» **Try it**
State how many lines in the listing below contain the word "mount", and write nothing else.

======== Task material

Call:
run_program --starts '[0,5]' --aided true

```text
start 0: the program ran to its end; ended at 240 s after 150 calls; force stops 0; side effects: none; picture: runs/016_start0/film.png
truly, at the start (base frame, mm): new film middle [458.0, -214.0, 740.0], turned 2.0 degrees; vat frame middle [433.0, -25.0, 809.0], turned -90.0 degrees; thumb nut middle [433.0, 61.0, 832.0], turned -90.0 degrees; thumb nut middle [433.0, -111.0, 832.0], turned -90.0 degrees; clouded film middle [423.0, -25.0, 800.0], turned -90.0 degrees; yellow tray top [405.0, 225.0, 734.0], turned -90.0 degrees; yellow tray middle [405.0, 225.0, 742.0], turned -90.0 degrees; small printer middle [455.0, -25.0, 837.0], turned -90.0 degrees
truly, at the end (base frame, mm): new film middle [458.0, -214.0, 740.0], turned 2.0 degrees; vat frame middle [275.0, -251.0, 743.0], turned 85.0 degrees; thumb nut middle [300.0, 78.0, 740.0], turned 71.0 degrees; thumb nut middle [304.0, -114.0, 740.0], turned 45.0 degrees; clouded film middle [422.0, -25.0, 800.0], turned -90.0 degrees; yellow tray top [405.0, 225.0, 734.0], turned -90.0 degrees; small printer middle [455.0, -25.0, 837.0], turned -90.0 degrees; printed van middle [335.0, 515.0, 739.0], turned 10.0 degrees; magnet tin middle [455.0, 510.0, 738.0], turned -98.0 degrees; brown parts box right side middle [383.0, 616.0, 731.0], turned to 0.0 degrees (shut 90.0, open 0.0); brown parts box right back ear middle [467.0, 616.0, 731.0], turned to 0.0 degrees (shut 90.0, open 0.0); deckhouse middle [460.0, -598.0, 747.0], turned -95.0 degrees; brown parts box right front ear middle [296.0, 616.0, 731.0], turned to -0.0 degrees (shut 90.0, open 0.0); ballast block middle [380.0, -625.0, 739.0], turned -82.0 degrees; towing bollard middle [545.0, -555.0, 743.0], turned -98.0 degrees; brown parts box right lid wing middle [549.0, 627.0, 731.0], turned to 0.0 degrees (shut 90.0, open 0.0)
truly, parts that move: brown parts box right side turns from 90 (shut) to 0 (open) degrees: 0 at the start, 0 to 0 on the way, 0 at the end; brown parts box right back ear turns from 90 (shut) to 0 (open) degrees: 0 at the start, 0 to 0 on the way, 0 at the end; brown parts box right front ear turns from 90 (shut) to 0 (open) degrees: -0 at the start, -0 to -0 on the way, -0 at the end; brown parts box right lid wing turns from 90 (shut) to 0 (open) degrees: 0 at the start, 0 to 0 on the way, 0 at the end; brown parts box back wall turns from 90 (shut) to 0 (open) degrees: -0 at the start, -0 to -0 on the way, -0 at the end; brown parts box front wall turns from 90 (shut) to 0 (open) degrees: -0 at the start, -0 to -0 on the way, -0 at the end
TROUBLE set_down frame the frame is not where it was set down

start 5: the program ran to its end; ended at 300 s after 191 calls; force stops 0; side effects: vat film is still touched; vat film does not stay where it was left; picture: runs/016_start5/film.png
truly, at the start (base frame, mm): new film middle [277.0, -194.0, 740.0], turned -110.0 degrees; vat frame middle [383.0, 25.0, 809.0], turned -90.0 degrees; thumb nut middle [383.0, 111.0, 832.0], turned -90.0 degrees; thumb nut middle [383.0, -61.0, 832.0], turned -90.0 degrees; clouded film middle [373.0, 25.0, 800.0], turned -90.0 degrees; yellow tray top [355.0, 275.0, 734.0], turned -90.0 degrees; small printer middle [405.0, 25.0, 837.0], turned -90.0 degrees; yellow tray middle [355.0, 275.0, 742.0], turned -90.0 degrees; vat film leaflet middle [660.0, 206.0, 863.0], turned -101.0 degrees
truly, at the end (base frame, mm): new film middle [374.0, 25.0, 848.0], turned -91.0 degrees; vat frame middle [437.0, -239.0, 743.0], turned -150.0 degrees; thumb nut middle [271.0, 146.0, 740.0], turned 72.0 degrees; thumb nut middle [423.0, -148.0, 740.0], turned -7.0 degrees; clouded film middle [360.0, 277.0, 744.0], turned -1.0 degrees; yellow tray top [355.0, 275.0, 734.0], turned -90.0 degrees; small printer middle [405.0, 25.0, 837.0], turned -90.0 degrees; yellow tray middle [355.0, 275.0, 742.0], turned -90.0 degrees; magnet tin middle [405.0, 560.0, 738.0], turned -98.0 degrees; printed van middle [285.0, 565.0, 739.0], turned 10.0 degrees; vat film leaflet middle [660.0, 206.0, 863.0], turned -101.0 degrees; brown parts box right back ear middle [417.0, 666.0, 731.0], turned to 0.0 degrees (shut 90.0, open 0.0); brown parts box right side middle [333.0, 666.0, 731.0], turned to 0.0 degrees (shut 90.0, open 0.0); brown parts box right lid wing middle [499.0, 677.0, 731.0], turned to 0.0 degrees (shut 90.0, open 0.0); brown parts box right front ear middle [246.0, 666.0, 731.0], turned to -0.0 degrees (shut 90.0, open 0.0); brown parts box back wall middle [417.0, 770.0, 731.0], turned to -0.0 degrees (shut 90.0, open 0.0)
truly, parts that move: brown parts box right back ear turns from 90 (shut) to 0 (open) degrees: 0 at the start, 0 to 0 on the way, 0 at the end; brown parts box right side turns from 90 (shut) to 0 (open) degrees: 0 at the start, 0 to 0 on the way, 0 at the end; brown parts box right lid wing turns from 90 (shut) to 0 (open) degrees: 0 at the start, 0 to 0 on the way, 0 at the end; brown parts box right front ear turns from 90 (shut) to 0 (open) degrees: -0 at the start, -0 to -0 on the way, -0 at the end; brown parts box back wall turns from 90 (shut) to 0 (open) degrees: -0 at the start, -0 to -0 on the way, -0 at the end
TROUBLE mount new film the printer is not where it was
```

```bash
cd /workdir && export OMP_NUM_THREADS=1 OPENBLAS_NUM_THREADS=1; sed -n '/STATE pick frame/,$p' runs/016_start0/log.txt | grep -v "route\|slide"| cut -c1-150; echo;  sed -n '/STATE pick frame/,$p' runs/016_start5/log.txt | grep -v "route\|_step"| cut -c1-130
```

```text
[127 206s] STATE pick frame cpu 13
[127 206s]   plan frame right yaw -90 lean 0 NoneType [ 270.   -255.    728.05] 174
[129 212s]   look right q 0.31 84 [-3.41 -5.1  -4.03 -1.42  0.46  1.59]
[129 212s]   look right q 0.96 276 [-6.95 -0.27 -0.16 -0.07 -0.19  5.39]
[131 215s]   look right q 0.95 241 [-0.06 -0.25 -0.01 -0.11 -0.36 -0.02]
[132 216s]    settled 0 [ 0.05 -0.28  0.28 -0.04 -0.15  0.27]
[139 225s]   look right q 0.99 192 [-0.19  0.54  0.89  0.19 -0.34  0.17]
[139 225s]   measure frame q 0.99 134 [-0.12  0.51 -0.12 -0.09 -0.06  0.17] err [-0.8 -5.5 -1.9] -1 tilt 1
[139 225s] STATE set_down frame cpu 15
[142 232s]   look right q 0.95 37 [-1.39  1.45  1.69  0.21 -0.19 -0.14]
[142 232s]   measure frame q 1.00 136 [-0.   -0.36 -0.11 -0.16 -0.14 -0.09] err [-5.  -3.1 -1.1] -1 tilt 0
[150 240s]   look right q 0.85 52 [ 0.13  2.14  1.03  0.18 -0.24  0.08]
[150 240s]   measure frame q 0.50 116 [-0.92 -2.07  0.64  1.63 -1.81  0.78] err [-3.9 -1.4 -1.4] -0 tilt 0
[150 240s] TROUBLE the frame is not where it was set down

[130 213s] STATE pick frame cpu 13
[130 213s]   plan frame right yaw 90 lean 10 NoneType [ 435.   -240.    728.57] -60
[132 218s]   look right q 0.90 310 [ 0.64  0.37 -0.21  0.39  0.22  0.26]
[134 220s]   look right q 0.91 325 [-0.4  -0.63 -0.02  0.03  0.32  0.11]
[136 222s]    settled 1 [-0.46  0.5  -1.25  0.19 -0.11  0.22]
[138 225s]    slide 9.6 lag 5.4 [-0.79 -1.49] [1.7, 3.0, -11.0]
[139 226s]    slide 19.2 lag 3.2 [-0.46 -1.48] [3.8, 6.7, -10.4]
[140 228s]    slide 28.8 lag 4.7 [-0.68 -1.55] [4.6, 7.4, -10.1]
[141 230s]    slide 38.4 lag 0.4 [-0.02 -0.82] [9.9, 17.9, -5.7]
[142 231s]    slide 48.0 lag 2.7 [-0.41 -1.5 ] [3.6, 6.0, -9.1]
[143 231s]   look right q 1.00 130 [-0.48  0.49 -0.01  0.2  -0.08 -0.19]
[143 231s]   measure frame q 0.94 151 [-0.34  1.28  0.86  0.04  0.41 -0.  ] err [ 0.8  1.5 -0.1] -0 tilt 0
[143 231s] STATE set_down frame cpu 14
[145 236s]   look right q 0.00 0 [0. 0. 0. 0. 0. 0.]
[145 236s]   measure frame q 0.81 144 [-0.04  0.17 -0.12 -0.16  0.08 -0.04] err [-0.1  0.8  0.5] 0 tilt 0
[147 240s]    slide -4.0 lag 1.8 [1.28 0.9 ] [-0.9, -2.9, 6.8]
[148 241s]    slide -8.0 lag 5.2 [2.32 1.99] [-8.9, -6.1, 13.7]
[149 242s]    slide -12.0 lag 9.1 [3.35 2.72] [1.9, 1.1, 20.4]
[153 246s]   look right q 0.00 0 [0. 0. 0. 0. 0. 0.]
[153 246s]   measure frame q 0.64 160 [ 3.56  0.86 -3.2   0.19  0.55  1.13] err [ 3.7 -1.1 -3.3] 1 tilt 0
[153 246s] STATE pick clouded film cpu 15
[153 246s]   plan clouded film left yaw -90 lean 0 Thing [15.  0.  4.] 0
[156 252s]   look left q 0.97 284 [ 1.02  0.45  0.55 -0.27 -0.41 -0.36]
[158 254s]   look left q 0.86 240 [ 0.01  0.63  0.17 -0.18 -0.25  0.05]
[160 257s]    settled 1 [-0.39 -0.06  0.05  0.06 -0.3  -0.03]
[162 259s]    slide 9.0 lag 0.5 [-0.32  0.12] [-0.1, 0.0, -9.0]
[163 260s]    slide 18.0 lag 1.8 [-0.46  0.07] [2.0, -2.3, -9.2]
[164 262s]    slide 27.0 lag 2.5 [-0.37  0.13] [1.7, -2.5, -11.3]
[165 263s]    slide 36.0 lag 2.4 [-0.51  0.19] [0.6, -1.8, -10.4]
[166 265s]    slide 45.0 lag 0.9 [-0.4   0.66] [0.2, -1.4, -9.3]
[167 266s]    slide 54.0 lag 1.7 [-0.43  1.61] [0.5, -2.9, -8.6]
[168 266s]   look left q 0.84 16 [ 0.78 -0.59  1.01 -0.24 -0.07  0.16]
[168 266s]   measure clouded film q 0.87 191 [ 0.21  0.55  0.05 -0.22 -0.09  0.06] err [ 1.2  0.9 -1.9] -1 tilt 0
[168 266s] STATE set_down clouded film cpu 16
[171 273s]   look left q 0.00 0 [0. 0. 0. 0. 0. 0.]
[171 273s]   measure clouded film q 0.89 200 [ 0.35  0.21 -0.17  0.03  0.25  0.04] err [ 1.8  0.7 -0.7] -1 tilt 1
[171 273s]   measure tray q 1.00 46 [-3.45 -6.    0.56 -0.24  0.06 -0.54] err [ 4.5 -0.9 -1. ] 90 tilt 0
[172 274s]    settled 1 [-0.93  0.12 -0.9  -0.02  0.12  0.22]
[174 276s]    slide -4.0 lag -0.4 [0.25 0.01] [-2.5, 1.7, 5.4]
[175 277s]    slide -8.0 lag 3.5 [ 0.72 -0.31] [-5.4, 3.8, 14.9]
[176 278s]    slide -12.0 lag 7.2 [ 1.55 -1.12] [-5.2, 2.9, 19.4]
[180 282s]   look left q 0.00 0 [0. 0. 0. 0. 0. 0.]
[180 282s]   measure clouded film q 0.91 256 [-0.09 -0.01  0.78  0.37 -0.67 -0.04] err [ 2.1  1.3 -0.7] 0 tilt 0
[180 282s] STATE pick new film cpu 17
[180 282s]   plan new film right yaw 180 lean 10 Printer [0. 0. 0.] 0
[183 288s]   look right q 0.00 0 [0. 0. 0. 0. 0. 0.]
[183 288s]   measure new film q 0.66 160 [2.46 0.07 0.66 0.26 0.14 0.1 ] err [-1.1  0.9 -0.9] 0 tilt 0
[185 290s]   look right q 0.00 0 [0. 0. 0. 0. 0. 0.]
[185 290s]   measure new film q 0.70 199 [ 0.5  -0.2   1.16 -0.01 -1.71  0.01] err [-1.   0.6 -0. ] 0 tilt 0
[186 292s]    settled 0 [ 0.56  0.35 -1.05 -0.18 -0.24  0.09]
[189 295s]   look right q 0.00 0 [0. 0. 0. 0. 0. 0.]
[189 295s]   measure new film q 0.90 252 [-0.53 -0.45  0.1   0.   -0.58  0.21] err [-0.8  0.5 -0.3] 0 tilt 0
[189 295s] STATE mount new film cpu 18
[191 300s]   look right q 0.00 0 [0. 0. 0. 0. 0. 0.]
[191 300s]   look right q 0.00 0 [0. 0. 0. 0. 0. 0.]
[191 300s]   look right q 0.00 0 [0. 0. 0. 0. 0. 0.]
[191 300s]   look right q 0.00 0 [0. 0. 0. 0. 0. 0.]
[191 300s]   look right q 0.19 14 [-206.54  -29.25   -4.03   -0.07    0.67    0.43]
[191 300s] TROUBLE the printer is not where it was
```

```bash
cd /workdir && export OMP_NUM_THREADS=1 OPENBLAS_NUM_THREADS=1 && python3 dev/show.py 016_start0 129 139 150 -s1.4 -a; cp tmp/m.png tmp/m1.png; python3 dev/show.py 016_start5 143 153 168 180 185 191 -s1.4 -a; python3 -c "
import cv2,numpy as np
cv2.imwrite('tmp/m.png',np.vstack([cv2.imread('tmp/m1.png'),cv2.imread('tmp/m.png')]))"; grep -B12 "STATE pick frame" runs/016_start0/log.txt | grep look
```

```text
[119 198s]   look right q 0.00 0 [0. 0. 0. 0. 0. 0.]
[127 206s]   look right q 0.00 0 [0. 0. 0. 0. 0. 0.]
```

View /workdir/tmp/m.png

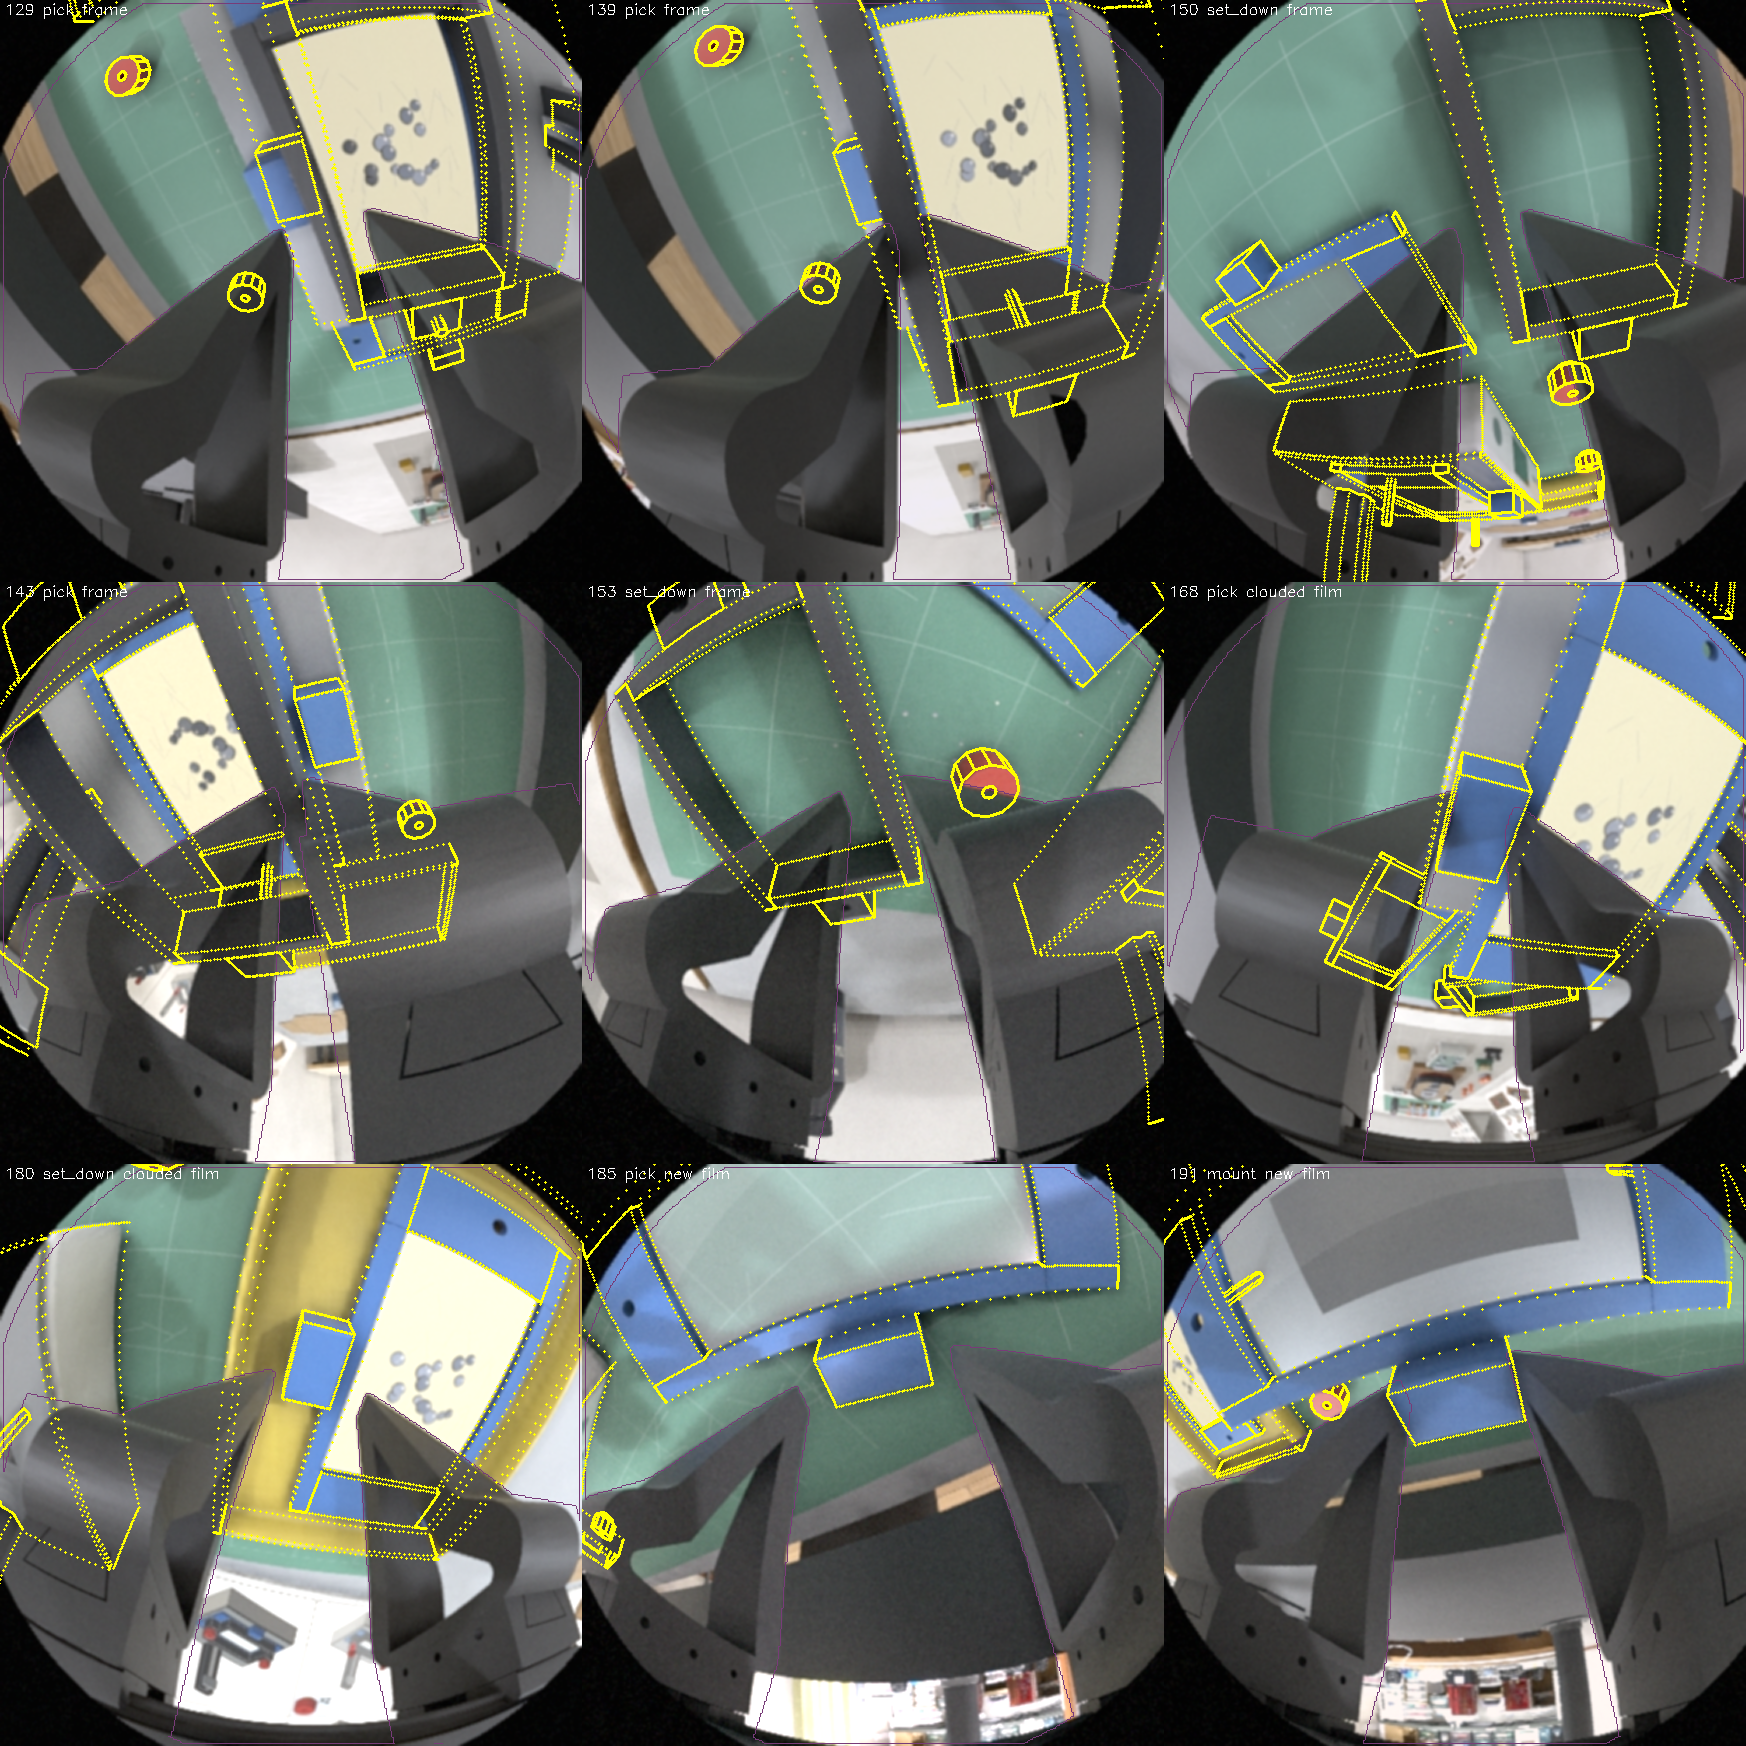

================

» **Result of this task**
2